Monster cyclone makes landfall in Covid-stricken India

Updated 18 May, 2021

AHMEDABAD: A major cyclone packing ferocious winds and threatening a destructive storm made landfall in western India on Monday, disrupting the country’s response to its devastating Covid-19 outbreak.

At least 12 people died over the weekend and on Monday in torrential rains and winds as Cyclone Tauktae, according to press reports the biggest to hit western India in 30 years, swept over the Arabian Sea with Gujarat state in its sights.

“The (Extremely Severe Cyclonic Storm) Tauktae lies close to Gujarat coast.

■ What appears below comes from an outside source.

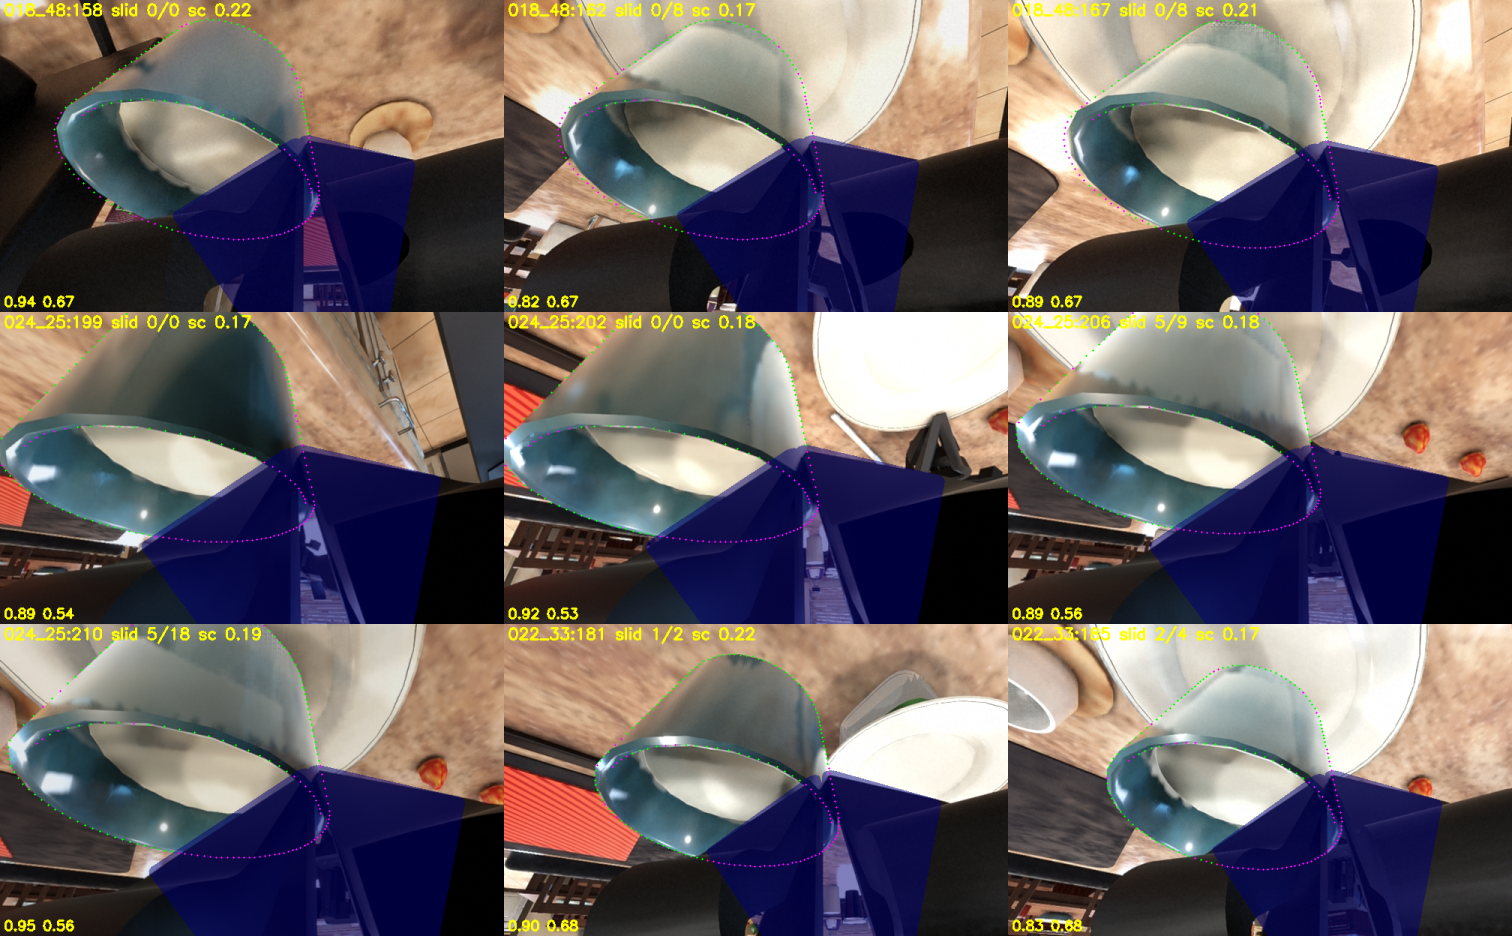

The landfall process started and will continue during next 02 hours,” the Indian Meteorological Department tweeted.

The cyclonic system has been packing winds of 155-165 kilometres per hour (95-100 miles per hour) gusting up to 185 kmph, the weather bureau added.

It warned of storm surges of up to four metres high (13 feet) in some of Gujarat’s coastal districts.

The colossal swirling system visible from space has exacerbated India’s embattled response to a huge coronavirus surge that is killing at least 4,000 people every day and pushing hospitals to breaking point.

In waterlogged and windswept Mumbai, where authorities on Monday closed the airport and urged people to stay indoors, authorities shifted 580 Covid patients “to safer locations” from three field hospitals.

Six people died and nine were injured as the storm lashed Maharashtra state, of which Mumbai is the capital, the chief minister’s office said. Two navy ships were deployed to assist in search and rescue operations for a barge carrying 273 people “adrift” off Mumbai’s coast, the defence ministry added in a statement.

Around 150,000 people were evacuated in neighbouring Gujarat, where all Covid-19 patients in hospitals within five kilometres of the coast were also moved.

Authorities there were scrambling to ensure there would be no power cuts in the nearly 400 designated Covid hospitals and 41 oxygen plants in 12 coastal districts where the cyclone was expected to hit hardest.